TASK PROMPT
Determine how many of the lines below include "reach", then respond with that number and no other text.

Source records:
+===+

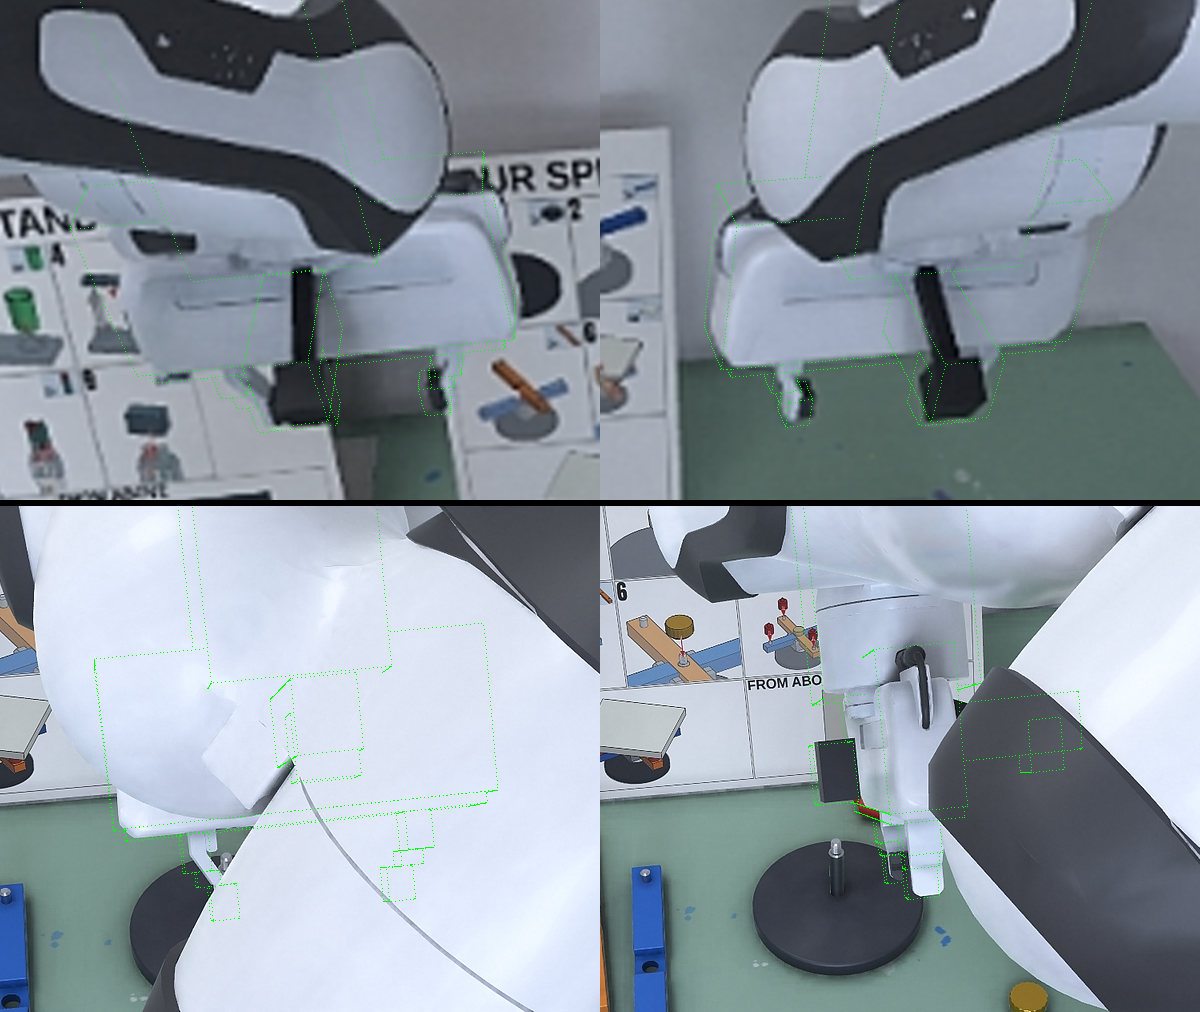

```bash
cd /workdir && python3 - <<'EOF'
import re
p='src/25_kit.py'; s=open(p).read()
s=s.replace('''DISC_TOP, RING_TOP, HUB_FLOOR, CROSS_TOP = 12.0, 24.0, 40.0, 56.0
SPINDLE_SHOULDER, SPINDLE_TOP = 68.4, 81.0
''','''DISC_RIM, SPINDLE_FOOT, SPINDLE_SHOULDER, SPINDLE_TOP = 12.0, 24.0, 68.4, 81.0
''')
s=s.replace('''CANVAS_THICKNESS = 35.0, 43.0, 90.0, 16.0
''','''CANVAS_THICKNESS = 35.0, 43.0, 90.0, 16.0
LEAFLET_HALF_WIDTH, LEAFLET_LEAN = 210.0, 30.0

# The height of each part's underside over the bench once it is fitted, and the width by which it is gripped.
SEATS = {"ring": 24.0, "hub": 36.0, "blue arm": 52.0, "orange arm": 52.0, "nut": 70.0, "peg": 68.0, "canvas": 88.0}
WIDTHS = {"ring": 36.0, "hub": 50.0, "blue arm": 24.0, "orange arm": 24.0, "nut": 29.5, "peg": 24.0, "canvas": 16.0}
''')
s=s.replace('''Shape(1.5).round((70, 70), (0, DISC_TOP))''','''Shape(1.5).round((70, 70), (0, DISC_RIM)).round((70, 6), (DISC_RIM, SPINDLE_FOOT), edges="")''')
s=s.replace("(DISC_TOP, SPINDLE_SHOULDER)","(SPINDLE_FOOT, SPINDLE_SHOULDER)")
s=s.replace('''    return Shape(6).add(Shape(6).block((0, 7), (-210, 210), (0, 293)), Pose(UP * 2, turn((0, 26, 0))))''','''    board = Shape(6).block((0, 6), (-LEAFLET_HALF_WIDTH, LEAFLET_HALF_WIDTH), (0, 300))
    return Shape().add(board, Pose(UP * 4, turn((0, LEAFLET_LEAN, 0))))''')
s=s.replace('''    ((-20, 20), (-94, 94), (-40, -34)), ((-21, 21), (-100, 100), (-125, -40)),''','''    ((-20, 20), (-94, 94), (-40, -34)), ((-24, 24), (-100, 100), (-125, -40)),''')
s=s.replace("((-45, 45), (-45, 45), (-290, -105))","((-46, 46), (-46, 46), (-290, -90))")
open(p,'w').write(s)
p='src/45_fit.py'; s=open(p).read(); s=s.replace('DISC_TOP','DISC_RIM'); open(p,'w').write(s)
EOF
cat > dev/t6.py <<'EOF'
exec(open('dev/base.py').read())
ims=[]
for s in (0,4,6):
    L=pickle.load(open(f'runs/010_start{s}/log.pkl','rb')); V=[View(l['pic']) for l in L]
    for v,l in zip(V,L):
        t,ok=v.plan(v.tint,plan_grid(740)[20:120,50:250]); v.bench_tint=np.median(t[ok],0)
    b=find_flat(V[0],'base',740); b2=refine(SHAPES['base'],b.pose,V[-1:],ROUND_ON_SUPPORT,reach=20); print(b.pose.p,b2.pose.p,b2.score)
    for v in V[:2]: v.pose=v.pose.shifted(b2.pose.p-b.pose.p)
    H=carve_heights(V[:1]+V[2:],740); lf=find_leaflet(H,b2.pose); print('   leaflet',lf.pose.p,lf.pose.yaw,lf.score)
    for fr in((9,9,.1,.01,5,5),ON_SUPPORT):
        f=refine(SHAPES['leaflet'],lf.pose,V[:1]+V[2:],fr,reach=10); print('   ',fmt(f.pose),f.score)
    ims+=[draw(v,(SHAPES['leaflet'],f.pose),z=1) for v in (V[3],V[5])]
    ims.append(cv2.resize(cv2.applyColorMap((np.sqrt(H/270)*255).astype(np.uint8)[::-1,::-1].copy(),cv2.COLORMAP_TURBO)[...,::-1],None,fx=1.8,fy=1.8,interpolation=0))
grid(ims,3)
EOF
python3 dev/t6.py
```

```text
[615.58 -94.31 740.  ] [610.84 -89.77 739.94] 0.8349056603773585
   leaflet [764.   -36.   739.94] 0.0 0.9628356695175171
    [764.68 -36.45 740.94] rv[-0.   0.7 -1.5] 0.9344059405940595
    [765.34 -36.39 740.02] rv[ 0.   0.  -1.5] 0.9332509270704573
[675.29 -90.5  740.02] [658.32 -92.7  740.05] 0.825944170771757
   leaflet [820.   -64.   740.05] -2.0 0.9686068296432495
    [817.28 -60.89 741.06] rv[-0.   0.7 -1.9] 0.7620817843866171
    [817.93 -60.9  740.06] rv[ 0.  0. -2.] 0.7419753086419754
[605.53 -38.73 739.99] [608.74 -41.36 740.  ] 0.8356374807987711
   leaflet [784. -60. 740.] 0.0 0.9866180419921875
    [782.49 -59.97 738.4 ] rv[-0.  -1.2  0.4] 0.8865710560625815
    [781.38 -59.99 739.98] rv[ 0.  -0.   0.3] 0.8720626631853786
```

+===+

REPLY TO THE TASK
2